Rodney arriva enfin, tentant de fermer un de ses nombreuses poches, mais sans succès. La barre chocolatée était trop grande.

« Vous avez fini de faire le plein de graisse ? On peu y aller ? »

Le scientifique allait répliquer mais Teyla l'en dissuada d'un mouvement de tête. Il les provoquait sans arrêt. Mieux valait ne pas répondre. Rodney se contente donc d'acquiescer. John se tourna vers la porte et attendit. Sans adresser un regard à celle se trouvant sur la passerelle. Sans un geste pour elle. Et ce, depuis deux semaines.

Elizabeth attendit que l'équipe soit réunie et donna le signal à Chuck. La porte s'activa, l'équipe la franchit. Plus de « bonne change » ou de « revenez-moi en entier ». Plus depuis deux semaines.

Une fois de l'autre côté, John et Ronon passèrent devant, laissant Teyla et Rodney fermer la marche.

« Vous avez remarqué ? demanda Rodney à voix basse.

Remarqué quoi ?

Elle ne nous dit plus « au revoir » ou « bon courage »

Oui, répondit tristement Teyla.

Est-ce qu'elle vous parle à vous ?

Le moins possible. »

Rodney soupira. Ils avaient tout fait de travers. Non seulement ils n'avaient pas réussi à les réconcilier, mais en plus ils s'étaient mis leurs amis à dos.

« On traîne pas derrière, lança Sheppard en pressant le pas. »

Rodney grinça des dents mais ne dit rien. Il avait d'ailleurs davantage fait d'efforts en deux semaines qu'en 3 ans.
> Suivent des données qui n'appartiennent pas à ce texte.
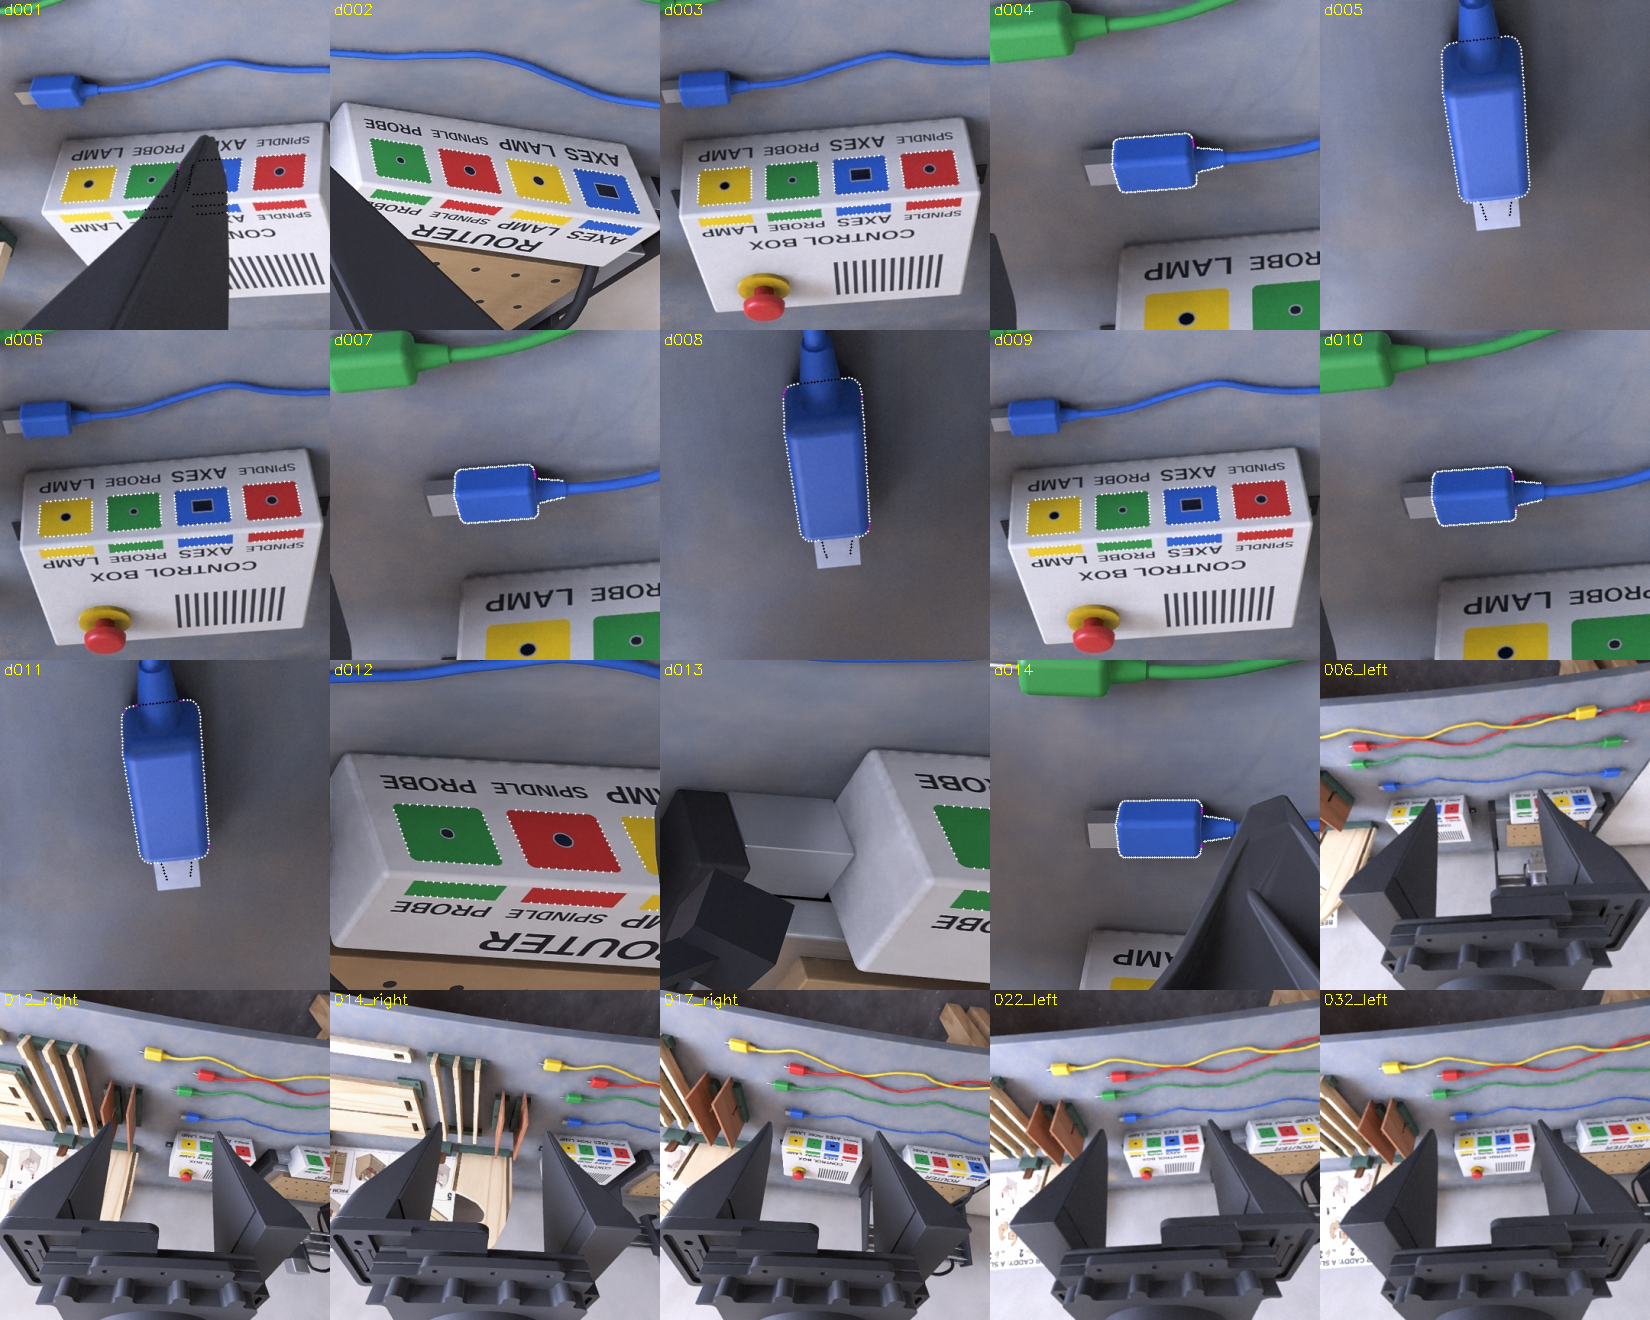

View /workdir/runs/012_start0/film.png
« McKay, elle est où votre source d'énergie ?

Pas loin.

C'est pas une réponse. »

Le canadien grinça des dents et passa devant le militaire pour les guider à l'aide de son ordinateur jusqu'à une grotte. Il stoppa devant.

« Alors McKay, allez-y, guidez-nous. Vous avez di bien réussi jusqu'à présent, lança méchamment le colonel. »

Le scientifique, les yeux brillants de colère, hésita. Il n'était pas aussi peureux qu'on semblait le croire, Mais le noir…enfin ça remontait à sa petite enfance…

« Je vous accompagne, dit Teyla en rejoignant Rodney »

Il lui adressa un petit sourire. Crispé, mais reconnaissant. Les deux atlantes entrèrent.

« Sheppard…

Ronon, restez là pour faire le guet, le coupa le militaire. »

Le satédien grogna et se mit dos à la grotte. John entra, arme au poing.